Students struggled a bit, but we moved slowly and they were engaged & involved, asking questions right up until the end of class. Overall, the day definitely seemed to be successful.
Day 2: Qualitative Thought Experiments
On day two we did only qualitative thought experiments. I handed out a list of statements they needed to PROVE using Einstein's postulates and then gave them the framework for the thought experiments they needed to walk through for each qualitative proof.
The statements began with proving time dilation. This was really just a re-hashing of the light-clock proof we did the previous day, but without any math. The thought experiments increased in difficulty eventually incorporating relativity of simultaneity through the classic train/lightning and ladder/barn paradoxes.
Students worked collaboratively on dry erase boards at their tables (as we usually do). I told them to raise their hands when their group was ready to explain a proof (knowing that I would pick a group member at random to take me through their explanation).
In retrospect, this worked fairly well, but I had too many student groups getting stuck. I ended up needing to pull multiple groups aside at the same time to go over thought experiments and work on reasoning through them together. In the future, I might do this differently, because I struggled to support student groups that were moving at such varied paces.
Day 3: Quantitative Approaches to Special Relativity
For day three we revisited the Lorentz transformations and started actually solving some problems quantitatively. We looked at some simple examples, but then went on to examine some of the same thought experiments from before, but rather than just qualitatively explaining what's happening, we used the Lorentz transformations to do quantitative examples of them. These tasks culminated in a quantitative example very similar to the train/lightning paradox that they discussed the previous day.
I worried that students would struggle with these, but the general attitude was much more comfortable than the previous day. Students like being able to fall back on equations and get a numeric answer that is right/wrong, so working on tasks that allowed them to do this gave them confidence and a sense of ownership over the equations.
Day 4: Space-Time Diagrams and the Twin Paradox
As a college student, when I studied special relativity in my modern physics class, I remember spacetime diagrams and boost grids being the key to developing a real intuition for concepts in special relativity.

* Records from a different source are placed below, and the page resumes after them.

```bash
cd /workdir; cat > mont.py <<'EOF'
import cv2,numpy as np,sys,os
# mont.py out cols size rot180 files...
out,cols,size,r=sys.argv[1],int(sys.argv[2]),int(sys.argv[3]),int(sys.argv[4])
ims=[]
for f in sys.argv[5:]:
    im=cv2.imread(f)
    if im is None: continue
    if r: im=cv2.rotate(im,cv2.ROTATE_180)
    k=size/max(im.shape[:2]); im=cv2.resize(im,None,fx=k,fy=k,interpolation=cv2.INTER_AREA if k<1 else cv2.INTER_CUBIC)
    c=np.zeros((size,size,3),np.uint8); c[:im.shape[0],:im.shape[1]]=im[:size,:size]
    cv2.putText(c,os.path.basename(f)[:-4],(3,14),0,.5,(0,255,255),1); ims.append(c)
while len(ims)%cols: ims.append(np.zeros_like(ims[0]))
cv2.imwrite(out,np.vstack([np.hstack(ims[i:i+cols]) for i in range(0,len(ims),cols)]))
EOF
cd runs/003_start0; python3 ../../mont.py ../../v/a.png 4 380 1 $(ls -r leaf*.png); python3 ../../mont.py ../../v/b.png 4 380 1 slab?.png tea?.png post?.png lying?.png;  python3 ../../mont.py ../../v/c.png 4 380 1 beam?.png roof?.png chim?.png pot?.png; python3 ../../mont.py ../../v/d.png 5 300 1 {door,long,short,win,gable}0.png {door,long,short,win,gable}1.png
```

Even though we only had one more day, I really wanted them to get some exposure to these diagrams.
This day was much more lecture-based. We discussed light cones, then I walked them through how to create axes for a boosted frame on top of another frame. (I have yet to find a really great introduction to spacetime diagrams, but this minutephysics playlist uses a pretty interesting apparatus to introduce the idea).
I then projected boost grids onto my board at the front of the room and used it to explain why two observers moving relative to each other both see the other's clock as ticking slower, why moving objects contract, and last of all, we redid the barn/ladder paradox using a spacetime diagram.
To sum up everything I posed the twin paradox for them, gave them a minute to digest it, and then walked through this explanation using spacetime diagrams from Cal Poly professor John Mallinckrodt.
We had a bit more time at the end of the block so I gave them a chance to play around with Velocity Raptor, a game that forces you to exploit the effects of special relativity to solve puzzles.
There's no way to really do special relativity justice in just a few days, but if I have time to do this again next year, I think the big thing I would do differently would be introducing spacetime diagrams earlier and giving students a chance to work through problems using boost paper on their own. As we all know real learning comes from doing, not just watching and listening!